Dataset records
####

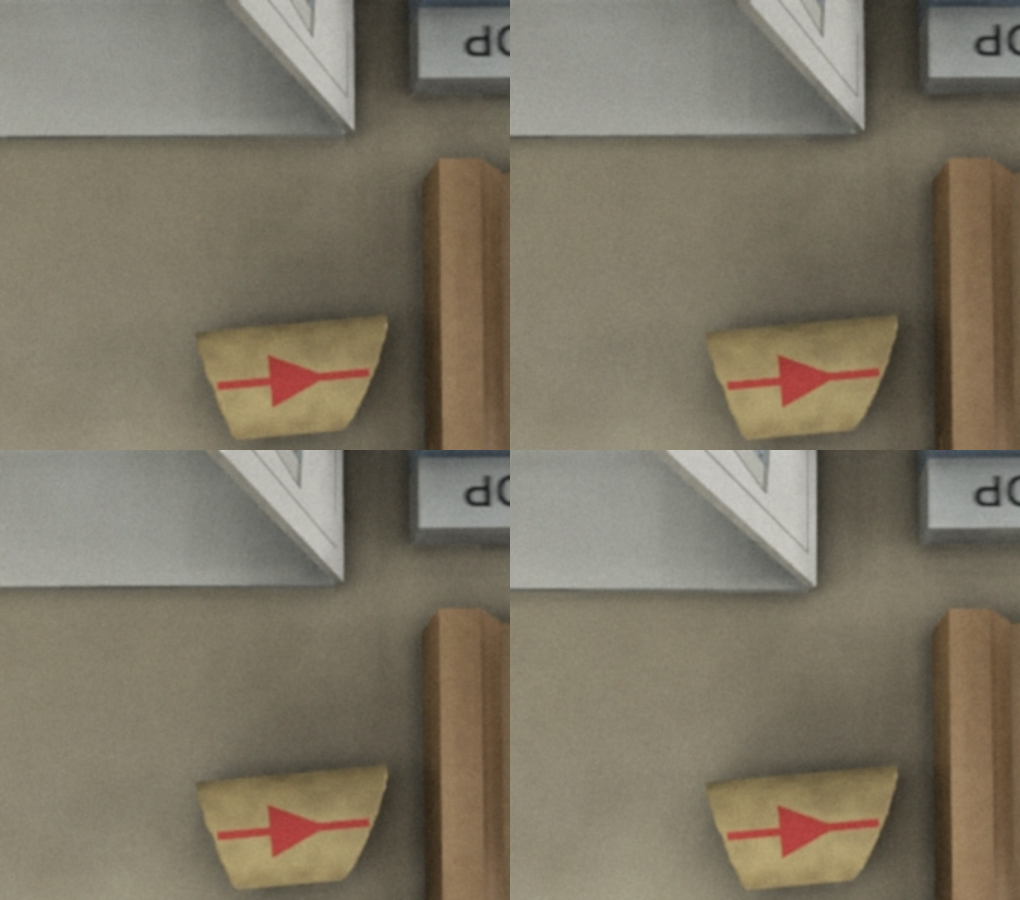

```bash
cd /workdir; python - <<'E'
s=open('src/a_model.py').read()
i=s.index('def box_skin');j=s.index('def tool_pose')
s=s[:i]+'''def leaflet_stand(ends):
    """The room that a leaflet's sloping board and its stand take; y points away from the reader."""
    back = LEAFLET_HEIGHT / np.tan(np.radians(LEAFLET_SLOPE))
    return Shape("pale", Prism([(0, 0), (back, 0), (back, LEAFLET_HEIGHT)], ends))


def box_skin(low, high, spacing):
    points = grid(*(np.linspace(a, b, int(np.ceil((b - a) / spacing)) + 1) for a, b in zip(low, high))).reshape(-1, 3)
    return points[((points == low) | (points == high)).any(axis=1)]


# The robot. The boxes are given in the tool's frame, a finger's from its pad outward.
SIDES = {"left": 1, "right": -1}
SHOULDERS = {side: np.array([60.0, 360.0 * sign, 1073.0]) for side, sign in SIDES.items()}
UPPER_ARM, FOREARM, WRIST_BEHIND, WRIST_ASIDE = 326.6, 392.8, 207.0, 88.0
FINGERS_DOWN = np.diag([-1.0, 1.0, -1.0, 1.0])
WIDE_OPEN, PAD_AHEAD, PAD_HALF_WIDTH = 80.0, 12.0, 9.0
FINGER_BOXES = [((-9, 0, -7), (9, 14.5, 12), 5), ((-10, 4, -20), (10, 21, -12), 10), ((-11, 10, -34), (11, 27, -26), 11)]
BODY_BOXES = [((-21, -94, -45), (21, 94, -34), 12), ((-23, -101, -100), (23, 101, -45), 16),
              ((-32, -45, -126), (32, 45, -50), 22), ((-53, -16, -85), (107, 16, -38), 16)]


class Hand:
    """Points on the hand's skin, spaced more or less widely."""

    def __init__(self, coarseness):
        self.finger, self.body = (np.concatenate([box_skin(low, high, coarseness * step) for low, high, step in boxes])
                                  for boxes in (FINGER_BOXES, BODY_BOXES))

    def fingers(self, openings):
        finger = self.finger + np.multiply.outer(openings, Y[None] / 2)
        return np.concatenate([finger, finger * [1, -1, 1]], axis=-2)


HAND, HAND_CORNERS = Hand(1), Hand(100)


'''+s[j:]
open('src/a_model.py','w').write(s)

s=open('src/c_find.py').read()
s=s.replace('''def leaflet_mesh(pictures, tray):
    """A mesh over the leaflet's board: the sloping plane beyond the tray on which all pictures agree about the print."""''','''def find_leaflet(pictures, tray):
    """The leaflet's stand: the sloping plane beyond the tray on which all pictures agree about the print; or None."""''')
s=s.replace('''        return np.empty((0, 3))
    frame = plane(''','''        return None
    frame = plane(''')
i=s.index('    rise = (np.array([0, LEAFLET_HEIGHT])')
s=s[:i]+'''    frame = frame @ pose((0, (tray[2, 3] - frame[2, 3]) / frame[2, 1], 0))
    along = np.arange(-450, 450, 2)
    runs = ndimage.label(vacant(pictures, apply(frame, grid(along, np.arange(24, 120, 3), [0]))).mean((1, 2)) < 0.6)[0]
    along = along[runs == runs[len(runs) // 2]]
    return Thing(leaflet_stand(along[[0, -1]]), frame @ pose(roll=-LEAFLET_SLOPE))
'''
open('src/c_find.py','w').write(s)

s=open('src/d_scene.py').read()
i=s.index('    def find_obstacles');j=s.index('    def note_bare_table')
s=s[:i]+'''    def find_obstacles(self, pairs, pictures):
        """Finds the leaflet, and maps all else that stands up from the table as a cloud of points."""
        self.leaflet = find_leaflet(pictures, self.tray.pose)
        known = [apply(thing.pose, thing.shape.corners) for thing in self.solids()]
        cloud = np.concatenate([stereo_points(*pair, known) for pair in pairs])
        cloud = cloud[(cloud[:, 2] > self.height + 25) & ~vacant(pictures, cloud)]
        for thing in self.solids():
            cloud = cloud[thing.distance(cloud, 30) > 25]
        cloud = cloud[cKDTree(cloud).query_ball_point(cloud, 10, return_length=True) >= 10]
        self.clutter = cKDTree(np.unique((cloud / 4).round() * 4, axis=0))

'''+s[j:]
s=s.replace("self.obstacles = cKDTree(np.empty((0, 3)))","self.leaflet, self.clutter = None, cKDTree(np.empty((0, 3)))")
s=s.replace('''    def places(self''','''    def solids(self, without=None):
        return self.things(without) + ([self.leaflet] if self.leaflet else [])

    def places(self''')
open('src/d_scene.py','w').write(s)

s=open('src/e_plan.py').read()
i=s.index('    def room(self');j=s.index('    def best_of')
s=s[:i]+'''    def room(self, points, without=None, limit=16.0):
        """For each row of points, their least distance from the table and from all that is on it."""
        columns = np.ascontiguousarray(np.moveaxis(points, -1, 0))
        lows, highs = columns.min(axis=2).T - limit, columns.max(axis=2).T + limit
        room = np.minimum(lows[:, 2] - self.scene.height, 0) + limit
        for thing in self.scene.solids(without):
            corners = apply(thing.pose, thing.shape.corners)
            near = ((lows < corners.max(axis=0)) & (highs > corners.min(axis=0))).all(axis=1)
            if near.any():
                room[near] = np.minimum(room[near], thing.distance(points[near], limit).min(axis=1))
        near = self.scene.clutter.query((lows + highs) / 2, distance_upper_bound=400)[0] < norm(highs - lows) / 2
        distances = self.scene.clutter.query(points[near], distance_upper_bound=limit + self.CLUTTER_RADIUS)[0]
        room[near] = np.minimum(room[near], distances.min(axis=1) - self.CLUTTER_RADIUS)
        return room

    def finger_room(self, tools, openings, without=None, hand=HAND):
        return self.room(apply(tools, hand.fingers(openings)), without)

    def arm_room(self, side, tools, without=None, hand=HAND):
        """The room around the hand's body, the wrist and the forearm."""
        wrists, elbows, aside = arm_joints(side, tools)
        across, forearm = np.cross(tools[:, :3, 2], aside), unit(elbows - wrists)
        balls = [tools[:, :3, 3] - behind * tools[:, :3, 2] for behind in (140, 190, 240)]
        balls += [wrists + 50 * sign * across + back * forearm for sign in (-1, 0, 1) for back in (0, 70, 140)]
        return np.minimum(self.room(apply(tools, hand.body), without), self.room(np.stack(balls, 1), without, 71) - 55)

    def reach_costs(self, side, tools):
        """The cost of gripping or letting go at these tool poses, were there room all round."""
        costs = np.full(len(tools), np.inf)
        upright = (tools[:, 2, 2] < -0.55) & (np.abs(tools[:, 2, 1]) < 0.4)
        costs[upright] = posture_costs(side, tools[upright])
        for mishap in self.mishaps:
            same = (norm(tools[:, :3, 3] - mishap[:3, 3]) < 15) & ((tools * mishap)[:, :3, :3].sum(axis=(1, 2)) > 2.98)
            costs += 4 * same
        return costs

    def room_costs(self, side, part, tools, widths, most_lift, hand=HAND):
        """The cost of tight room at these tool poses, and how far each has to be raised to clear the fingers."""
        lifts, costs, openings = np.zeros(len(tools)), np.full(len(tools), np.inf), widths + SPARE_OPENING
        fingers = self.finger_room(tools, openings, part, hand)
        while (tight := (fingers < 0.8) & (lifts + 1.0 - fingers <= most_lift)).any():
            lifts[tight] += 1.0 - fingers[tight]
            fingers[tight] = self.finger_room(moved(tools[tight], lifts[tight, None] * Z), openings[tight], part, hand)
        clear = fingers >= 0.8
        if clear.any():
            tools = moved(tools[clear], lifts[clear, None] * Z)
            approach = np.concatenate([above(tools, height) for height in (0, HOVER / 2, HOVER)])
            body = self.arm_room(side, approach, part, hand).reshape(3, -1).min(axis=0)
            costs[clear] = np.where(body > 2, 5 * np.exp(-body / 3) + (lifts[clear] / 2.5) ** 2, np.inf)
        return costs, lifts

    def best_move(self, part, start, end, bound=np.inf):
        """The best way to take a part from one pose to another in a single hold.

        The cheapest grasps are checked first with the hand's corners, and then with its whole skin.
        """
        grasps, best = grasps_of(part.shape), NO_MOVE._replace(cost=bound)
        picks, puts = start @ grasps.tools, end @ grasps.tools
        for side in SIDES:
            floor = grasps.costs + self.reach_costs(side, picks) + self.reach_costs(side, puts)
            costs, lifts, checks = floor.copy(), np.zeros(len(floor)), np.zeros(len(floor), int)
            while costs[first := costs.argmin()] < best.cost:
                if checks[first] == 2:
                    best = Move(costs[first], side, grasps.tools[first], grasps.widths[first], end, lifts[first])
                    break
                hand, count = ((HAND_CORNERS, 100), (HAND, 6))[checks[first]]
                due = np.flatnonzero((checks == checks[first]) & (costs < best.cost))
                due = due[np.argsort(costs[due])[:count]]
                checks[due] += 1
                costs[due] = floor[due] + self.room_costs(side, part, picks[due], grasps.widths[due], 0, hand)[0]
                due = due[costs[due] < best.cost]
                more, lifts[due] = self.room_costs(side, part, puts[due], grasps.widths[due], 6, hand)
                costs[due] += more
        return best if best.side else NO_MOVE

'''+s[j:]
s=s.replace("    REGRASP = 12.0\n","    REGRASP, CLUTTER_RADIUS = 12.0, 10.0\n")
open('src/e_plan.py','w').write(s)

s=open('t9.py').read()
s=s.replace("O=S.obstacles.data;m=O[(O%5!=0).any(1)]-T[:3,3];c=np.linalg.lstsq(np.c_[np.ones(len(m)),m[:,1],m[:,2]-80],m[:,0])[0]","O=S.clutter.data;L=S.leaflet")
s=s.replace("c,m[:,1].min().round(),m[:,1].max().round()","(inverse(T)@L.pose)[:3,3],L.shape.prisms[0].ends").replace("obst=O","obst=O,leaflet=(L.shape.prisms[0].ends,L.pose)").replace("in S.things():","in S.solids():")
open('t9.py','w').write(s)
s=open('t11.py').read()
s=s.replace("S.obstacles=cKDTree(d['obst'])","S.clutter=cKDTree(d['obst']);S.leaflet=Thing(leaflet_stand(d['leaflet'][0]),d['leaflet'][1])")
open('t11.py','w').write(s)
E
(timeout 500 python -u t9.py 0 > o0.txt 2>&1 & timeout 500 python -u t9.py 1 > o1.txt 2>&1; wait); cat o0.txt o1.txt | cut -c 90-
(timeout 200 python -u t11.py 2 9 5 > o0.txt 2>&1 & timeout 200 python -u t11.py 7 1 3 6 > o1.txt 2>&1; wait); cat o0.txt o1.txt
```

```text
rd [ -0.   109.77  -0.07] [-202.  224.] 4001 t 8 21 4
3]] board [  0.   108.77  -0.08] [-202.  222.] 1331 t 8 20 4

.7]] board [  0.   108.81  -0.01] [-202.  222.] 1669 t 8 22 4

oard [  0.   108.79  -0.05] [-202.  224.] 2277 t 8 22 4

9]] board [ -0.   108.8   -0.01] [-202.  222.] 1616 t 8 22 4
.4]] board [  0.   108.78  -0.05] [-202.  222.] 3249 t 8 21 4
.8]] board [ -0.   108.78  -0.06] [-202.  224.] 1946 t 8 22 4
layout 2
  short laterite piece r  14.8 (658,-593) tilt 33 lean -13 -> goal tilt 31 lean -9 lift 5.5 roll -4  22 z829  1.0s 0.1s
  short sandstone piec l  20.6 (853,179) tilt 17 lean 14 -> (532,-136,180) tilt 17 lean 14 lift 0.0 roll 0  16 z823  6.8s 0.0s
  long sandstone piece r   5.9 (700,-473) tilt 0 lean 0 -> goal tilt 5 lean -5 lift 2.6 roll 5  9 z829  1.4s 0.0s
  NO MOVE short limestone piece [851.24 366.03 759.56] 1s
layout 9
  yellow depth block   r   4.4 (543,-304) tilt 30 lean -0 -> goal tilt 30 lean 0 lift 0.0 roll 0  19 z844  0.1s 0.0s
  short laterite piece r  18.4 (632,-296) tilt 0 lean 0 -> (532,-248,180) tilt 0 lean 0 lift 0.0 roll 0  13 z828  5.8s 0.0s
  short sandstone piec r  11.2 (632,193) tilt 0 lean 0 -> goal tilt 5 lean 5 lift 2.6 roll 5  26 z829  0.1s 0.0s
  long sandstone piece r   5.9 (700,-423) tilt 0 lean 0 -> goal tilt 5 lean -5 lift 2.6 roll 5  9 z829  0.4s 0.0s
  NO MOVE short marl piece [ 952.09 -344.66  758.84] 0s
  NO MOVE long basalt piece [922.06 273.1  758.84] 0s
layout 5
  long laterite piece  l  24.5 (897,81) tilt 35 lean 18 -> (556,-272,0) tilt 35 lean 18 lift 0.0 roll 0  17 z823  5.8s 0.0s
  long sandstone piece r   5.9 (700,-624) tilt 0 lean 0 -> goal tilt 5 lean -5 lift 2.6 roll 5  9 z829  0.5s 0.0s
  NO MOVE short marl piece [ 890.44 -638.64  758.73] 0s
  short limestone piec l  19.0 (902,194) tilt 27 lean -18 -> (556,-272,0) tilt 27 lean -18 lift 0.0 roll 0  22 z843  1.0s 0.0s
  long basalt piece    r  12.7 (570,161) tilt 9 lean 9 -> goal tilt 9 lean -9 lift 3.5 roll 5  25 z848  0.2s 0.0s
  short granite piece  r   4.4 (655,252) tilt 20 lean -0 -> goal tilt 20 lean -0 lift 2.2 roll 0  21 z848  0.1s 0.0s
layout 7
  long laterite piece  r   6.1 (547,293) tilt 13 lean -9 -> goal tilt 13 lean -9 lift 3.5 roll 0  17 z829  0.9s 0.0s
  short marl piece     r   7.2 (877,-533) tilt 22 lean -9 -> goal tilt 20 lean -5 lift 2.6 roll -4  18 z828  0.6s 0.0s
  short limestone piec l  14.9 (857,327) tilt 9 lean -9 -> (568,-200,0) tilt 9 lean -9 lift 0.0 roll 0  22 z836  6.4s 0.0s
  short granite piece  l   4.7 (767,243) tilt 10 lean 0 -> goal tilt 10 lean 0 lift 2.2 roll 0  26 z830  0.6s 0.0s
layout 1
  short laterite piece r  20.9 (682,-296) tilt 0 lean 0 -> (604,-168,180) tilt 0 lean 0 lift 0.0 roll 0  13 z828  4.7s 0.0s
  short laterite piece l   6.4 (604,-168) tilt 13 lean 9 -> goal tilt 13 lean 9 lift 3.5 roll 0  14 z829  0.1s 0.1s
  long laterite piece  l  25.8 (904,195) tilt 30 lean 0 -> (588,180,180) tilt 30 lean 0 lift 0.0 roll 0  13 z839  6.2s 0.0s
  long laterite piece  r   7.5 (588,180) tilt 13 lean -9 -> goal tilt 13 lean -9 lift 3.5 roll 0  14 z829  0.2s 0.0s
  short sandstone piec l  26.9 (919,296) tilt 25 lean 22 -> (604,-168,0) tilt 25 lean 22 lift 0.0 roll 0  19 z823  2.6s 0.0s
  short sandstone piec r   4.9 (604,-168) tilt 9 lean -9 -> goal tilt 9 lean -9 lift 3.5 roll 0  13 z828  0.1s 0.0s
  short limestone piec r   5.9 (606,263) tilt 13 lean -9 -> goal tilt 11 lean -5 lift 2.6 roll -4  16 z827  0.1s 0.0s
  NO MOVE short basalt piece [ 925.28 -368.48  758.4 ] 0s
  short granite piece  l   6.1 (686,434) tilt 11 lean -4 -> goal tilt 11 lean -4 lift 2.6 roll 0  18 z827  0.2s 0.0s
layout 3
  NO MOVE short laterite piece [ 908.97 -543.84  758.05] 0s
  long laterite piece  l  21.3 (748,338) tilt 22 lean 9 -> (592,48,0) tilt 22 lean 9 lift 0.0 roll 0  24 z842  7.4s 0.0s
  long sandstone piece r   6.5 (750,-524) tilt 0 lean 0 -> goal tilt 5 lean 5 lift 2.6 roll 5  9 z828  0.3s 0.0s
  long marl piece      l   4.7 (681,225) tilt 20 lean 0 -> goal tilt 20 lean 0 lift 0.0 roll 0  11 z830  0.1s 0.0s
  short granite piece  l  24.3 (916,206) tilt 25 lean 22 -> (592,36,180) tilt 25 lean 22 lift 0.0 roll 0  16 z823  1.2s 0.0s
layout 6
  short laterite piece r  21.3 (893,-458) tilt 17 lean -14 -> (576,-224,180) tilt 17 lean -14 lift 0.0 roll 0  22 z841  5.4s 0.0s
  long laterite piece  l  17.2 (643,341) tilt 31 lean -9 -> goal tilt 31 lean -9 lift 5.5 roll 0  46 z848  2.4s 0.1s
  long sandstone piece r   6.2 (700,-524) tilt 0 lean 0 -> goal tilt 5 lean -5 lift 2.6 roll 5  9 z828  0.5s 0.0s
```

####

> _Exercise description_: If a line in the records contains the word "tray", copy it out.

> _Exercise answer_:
s=s.replace('''def leaflet_mesh(pictures, tray):
    """A mesh over the leaflet's board: the sloping plane beyond the tray on which all pictures agree about the print."""''','''def find_leaflet(pictures, tray):
    """The leaflet's stand: the sloping plane beyond the tray on which all pictures agree about the print; or None."""''')
s=s[:i]+'''    frame = frame @ pose((0, (tray[2, 3] - frame[2, 3]) / frame[2, 1], 0))
        self.leaflet = find_leaflet(pictures, self.tray.pose)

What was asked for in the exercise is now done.